The 3 months correlation between Griffon and Steel is -0.26. Overlapping area represents the amount of risk that can be diversified away by holding Griffon and Steel Partners Holdings in the same portfolio, assuming nothing else is changed. The correlation between historical prices or returns on Steel Partners Holdings and Griffon is a relative statistical measure of the degree to which these equity instruments tend to move together. The correlation coefficient measures the extent to which returns on Griffon are associated (or correlated) with Steel Partners. Values of the correlation coefficient range from -1 to +1, where. The correlation of zero (0) is possible when the price movement of Steel Partners Holdings has no effect on the direction of Griffon i.e., Griffon and Steel Partners go up and down completely randomly.

Pair Corralation between Griffon and Steel Partners

Considering the 90-day investment horizon Griffon is expected to generate 7.76 times more return on investment than Steel Partners. However, Griffon is 7.76 times more volatile than Steel Partners Holdings. It trades about 0.02 of its potential returns per unit of risk. Steel Partners Holdings is currently generating about 0.12 per unit of risk. If you would invest  7,086  in Griffon on December 29, 2024 and sell it today you would earn a total of  110.00  from holding Griffon or generate 1.55% return on investment over 90 days.
Time Period3 Months [change]
DirectionMoves Against 
StrengthInsignificant
Accuracy100.0%
ValuesDaily Returns

Griffon  vs.  Steel Partners Holdings

 Performance 
       Timeline  
Griffon 

Risk-Adjusted Performance

Weak

 
Weak
 
Strong
Compared to the overall equity markets, risk-adjusted returns on investments in Griffon are ranked lower than 1 (%) of all global equities and portfolios over the last 90 days. Despite nearly stable technical and fundamental indicators, Griffon is not utilizing all of its potentials. The latest stock price disturbance, may contribute to mid-run losses for the stockholders.
Steel Partners Holdings 

Risk-Adjusted Performance

OK

 
Weak
 
Strong
Compared to the overall equity markets, risk-adjusted returns on investments in Steel Partners Holdings are ranked lower than 9 (%) of all global equities and portfolios over the last 90 days. Despite somewhat strong basic indicators, Steel Partners is not utilizing all of its potentials. The current stock price disturbance, may contribute to short-term losses for the investors.
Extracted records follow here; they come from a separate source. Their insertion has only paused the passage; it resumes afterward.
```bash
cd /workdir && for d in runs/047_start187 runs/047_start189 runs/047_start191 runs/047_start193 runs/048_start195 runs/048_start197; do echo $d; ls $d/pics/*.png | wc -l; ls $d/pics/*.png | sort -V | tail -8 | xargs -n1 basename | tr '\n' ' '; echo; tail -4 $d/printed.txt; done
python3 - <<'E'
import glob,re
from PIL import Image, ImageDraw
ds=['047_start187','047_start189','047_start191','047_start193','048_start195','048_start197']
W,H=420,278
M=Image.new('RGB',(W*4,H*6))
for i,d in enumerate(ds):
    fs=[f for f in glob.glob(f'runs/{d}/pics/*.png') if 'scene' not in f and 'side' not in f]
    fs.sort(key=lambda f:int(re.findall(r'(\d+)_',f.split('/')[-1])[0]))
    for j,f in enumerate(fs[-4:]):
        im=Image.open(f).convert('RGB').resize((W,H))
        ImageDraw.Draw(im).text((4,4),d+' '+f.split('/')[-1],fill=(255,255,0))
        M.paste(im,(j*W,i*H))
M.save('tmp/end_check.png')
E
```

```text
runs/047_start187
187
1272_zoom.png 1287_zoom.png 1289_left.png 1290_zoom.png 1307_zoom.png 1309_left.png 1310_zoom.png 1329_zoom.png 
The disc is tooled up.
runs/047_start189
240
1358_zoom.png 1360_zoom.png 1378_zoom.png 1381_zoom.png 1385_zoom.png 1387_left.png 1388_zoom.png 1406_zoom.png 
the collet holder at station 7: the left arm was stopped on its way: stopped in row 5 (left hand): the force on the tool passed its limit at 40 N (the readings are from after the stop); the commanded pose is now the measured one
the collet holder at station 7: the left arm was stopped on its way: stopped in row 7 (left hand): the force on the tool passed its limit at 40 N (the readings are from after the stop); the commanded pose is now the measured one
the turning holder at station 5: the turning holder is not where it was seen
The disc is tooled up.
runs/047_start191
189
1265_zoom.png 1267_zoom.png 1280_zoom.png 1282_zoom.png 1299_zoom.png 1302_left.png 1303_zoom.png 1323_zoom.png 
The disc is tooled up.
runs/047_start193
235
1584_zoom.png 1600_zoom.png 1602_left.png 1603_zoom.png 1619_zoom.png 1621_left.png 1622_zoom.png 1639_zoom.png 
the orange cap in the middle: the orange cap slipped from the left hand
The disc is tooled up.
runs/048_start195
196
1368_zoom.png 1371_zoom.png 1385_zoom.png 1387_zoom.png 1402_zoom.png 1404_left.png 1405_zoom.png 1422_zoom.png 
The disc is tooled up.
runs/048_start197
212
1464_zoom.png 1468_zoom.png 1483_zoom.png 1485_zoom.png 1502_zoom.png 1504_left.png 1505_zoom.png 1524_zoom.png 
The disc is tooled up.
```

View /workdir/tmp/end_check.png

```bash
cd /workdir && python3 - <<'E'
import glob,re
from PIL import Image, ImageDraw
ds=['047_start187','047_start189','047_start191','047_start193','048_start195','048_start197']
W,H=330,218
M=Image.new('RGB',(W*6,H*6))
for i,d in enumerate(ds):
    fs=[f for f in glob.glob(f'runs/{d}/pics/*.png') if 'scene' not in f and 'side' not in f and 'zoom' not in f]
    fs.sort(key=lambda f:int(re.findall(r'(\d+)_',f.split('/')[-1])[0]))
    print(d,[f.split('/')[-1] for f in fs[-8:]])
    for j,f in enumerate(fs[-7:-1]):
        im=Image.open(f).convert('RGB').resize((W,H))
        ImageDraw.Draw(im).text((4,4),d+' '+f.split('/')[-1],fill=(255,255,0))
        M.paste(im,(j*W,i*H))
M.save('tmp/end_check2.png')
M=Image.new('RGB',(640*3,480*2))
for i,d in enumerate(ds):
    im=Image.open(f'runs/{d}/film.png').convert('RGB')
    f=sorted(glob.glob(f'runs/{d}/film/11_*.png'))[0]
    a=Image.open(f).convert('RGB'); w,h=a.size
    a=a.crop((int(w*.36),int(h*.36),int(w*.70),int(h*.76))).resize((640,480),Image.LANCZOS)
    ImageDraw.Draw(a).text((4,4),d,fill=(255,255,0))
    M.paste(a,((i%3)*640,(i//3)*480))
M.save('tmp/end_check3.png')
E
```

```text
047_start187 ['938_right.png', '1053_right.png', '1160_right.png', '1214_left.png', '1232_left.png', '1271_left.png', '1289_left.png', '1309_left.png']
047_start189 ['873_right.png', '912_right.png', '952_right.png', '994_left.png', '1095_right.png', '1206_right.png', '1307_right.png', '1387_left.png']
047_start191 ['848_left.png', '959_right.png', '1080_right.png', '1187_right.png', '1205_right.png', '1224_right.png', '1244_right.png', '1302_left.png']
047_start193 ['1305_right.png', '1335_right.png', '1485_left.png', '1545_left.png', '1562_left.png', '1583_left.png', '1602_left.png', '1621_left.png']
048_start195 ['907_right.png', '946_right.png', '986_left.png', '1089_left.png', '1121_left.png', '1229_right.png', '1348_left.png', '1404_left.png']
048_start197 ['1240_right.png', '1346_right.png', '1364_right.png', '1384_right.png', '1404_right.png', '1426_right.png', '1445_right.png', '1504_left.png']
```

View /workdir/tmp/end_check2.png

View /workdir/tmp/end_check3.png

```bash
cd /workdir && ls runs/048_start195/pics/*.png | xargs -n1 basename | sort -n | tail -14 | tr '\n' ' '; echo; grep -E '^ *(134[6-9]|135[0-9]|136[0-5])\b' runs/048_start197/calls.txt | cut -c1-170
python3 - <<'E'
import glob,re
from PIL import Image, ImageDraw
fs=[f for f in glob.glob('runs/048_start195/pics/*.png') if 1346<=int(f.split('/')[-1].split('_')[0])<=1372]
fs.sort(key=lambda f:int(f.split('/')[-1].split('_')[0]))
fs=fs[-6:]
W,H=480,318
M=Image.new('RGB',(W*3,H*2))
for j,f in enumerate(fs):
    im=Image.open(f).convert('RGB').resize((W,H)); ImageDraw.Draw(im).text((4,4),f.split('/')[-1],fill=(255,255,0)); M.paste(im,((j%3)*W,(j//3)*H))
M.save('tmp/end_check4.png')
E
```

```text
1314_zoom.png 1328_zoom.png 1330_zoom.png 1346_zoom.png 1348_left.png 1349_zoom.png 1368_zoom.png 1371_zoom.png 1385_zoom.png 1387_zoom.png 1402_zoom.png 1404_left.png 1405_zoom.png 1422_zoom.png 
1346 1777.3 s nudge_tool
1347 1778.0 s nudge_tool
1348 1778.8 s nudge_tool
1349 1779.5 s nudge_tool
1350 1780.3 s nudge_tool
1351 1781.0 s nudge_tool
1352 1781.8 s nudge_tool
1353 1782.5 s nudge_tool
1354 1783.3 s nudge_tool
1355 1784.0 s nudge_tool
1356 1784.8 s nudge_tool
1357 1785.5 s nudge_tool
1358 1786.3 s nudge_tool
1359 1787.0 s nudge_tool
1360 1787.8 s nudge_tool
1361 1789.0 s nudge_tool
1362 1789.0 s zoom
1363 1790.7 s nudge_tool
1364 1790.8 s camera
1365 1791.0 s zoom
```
Griffon and Steel Partners Volatility Contrast

   Predicted Return Density   
       Returns  

Pair Trading with Griffon and Steel Partners

The main advantage of trading using opposite Griffon and Steel Partners positions is that it hedges away some unsystematic risk. Because of two separate transactions, even if Griffon position performs unexpectedly, Steel Partners can make up some of the losses. Pair trading also minimizes risk from directional movements in the market. For example, if an entire industry or sector drops because of unexpected headlines, the short position in Steel Partners will offset losses from the drop in Steel Partners' long position.
The idea behind Griffon and Steel Partners Holdings pairs trading is to make the combined position market-neutral, meaning the overall market's direction will not affect its win or loss (or potential downside or upside). This can be achieved by designing a pairs trade with two highly correlated stocks or equities that operate in a similar space or sector, making it possible to obtain profits through simple and relatively low-risk investment.
Check out your portfolio center.
Note that this page's information should be used as a complementary analysis to find the right mix of equity instruments to add to your existing portfolios or create a brand new portfolio. You can also try the Portfolio Volatility module to check portfolio volatility and analyze historical return density to properly model market risk.